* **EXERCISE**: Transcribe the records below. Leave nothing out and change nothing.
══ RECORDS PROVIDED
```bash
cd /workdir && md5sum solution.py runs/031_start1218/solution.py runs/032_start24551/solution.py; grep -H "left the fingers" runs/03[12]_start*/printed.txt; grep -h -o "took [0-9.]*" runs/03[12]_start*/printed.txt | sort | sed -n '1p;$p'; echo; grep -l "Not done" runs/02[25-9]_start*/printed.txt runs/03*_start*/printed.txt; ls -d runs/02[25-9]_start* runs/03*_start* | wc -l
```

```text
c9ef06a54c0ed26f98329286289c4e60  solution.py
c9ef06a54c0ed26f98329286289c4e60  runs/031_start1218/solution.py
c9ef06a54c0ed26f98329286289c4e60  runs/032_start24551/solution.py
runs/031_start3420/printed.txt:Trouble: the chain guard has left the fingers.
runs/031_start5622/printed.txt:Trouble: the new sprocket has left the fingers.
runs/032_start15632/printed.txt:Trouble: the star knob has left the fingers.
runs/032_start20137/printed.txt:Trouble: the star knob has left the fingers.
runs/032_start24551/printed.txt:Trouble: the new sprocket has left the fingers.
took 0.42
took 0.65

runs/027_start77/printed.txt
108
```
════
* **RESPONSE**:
```bash
cd /workdir && md5sum solution.py runs/031_start1218/solution.py runs/032_start24551/solution.py; grep -H "left the fingers" runs/03[12]_start*/printed.txt; grep -h -o "took [0-9.]*" runs/03[12]_start*/printed.txt | sort | sed -n '1p;$p'; echo; grep -l "Not done" runs/02[25-9]_start*/printed.txt runs/03*_start*/printed.txt; ls -d runs/02[25-9]_start* runs/03*_start* | wc -l
```

```text
c9ef06a54c0ed26f98329286289c4e60  solution.py
c9ef06a54c0ed26f98329286289c4e60  runs/031_start1218/solution.py
c9ef06a54c0ed26f98329286289c4e60  runs/032_start24551/solution.py
runs/031_start3420/printed.txt:Trouble: the chain guard has left the fingers.
runs/031_start5622/printed.txt:Trouble: the new sprocket has left the fingers.
runs/032_start15632/printed.txt:Trouble: the star knob has left the fingers.
runs/032_start20137/printed.txt:Trouble: the star knob has left the fingers.
runs/032_start24551/printed.txt:Trouble: the new sprocket has left the fingers.
took 0.42
took 0.65

runs/027_start77/printed.txt
108
```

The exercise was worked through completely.